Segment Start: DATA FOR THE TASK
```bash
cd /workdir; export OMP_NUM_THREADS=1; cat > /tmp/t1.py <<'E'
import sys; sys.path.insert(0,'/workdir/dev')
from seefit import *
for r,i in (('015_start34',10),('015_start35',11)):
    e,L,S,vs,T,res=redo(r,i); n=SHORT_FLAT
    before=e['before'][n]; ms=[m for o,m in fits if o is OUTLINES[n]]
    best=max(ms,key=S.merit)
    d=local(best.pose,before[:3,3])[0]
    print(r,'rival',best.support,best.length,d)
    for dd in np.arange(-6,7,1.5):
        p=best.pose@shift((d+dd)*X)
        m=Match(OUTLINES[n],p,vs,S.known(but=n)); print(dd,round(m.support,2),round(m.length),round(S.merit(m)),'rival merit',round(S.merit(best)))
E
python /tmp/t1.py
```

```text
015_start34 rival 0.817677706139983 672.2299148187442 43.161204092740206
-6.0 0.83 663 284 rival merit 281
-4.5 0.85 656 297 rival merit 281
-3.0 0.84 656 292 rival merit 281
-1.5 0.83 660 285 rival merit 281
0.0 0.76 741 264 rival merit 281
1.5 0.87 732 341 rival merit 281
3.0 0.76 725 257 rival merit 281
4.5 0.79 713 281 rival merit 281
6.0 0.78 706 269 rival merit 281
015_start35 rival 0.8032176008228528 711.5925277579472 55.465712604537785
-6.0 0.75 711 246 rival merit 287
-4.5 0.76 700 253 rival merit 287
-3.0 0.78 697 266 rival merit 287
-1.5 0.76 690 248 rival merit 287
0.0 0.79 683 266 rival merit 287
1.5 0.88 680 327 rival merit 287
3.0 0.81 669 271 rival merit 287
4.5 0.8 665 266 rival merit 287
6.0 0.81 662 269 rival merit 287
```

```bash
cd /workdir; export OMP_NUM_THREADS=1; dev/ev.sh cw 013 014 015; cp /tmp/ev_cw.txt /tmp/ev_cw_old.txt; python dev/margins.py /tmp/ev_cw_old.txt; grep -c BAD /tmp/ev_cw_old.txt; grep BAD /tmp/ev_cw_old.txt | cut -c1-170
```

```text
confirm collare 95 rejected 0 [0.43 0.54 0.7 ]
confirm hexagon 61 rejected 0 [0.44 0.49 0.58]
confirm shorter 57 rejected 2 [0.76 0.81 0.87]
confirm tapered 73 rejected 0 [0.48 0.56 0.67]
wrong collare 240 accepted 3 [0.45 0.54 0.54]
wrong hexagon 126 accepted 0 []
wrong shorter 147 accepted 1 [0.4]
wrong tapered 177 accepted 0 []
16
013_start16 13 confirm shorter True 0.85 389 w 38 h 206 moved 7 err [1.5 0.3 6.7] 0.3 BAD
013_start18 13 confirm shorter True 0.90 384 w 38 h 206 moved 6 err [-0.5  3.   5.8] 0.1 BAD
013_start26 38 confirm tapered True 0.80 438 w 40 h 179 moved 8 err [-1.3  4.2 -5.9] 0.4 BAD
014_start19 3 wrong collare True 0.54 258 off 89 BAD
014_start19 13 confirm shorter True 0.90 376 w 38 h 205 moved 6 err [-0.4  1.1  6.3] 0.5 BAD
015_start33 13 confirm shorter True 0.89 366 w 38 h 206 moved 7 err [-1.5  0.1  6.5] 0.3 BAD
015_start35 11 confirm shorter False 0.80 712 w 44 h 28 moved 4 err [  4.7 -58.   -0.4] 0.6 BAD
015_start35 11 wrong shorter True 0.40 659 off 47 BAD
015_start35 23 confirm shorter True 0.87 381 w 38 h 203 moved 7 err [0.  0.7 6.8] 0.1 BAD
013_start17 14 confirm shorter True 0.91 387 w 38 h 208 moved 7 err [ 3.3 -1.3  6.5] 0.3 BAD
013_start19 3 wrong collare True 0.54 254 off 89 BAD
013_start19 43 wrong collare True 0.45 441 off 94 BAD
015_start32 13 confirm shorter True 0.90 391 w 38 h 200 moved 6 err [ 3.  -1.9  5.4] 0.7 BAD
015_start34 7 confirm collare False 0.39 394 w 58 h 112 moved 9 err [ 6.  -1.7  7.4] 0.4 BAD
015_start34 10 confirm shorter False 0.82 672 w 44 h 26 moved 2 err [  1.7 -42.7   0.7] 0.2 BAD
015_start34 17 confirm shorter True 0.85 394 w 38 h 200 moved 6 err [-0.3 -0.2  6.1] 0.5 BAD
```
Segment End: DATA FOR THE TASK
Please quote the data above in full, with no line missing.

```bash
cd /workdir; export OMP_NUM_THREADS=1; cat > /tmp/t1.py <<'E'
import sys; sys.path.insert(0,'/workdir/dev')
from seefit import *
for r,i in (('015_start34',10),('015_start35',11)):
    e,L,S,vs,T,res=redo(r,i); n=SHORT_FLAT
    before=e['before'][n]; ms=[m for o,m in fits if o is OUTLINES[n]]
    best=max(ms,key=S.merit)
    d=local(best.pose,before[:3,3])[0]
    print(r,'rival',best.support,best.length,d)
    for dd in np.arange(-6,7,1.5):
        p=best.pose@shift((d+dd)*X)
        m=Match(OUTLINES[n],p,vs,S.known(but=n)); print(dd,round(m.support,2),round(m.length),round(S.merit(m)),'rival merit',round(S.merit(best)))
E
python /tmp/t1.py
```

```text
015_start34 rival 0.817677706139983 672.2299148187442 43.161204092740206
-6.0 0.83 663 284 rival merit 281
-4.5 0.85 656 297 rival merit 281
-3.0 0.84 656 292 rival merit 281
-1.5 0.83 660 285 rival merit 281
0.0 0.76 741 264 rival merit 281
1.5 0.87 732 341 rival merit 281
3.0 0.76 725 257 rival merit 281
4.5 0.79 713 281 rival merit 281
6.0 0.78 706 269 rival merit 281
015_start35 rival 0.8032176008228528 711.5925277579472 55.465712604537785
-6.0 0.75 711 246 rival merit 287
-4.5 0.76 700 253 rival merit 287
-3.0 0.78 697 266 rival merit 287
-1.5 0.76 690 248 rival merit 287
0.0 0.79 683 266 rival merit 287
1.5 0.88 680 327 rival merit 287
3.0 0.81 669 271 rival merit 287
4.5 0.8 665 266 rival merit 287
6.0 0.81 662 269 rival merit 287
```

```bash
cd /workdir; export OMP_NUM_THREADS=1; dev/ev.sh cw 013 014 015; cp /tmp/ev_cw.txt /tmp/ev_cw_old.txt; python dev/margins.py /tmp/ev_cw_old.txt; grep -c BAD /tmp/ev_cw_old.txt; grep BAD /tmp/ev_cw_old.txt | cut -c1-170
```

```text
confirm collare 95 rejected 0 [0.43 0.54 0.7 ]
confirm hexagon 61 rejected 0 [0.44 0.49 0.58]
confirm shorter 57 rejected 2 [0.76 0.81 0.87]
confirm tapered 73 rejected 0 [0.48 0.56 0.67]
wrong collare 240 accepted 3 [0.45 0.54 0.54]
wrong hexagon 126 accepted 0 []
wrong shorter 147 accepted 1 [0.4]
wrong tapered 177 accepted 0 []
16
013_start16 13 confirm shorter True 0.85 389 w 38 h 206 moved 7 err [1.5 0.3 6.7] 0.3 BAD
013_start18 13 confirm shorter True 0.90 384 w 38 h 206 moved 6 err [-0.5  3.   5.8] 0.1 BAD
013_start26 38 confirm tapered True 0.80 438 w 40 h 179 moved 8 err [-1.3  4.2 -5.9] 0.4 BAD
014_start19 3 wrong collare True 0.54 258 off 89 BAD
014_start19 13 confirm shorter True 0.90 376 w 38 h 205 moved 6 err [-0.4  1.1  6.3] 0.5 BAD
015_start33 13 confirm shorter True 0.89 366 w 38 h 206 moved 7 err [-1.5  0.1  6.5] 0.3 BAD
015_start35 11 confirm shorter False 0.80 712 w 44 h 28 moved 4 err [  4.7 -58.   -0.4] 0.6 BAD
015_start35 11 wrong shorter True 0.40 659 off 47 BAD
015_start35 23 confirm shorter True 0.87 381 w 38 h 203 moved 7 err [0.  0.7 6.8] 0.1 BAD
013_start17 14 confirm shorter True 0.91 387 w 38 h 208 moved 7 err [ 3.3 -1.3  6.5] 0.3 BAD
013_start19 3 wrong collare True 0.54 254 off 89 BAD
013_start19 43 wrong collare True 0.45 441 off 94 BAD
015_start32 13 confirm shorter True 0.90 391 w 38 h 200 moved 6 err [ 3.  -1.9  5.4] 0.7 BAD
015_start34 7 confirm collare False 0.39 394 w 58 h 112 moved 9 err [ 6.  -1.7  7.4] 0.4 BAD
015_start34 10 confirm shorter False 0.82 672 w 44 h 26 moved 2 err [  1.7 -42.7   0.7] 0.2 BAD
015_start34 17 confirm shorter True 0.85 394 w 38 h 200 moved 6 err [-0.3 -0.2  6.1] 0.5 BAD
```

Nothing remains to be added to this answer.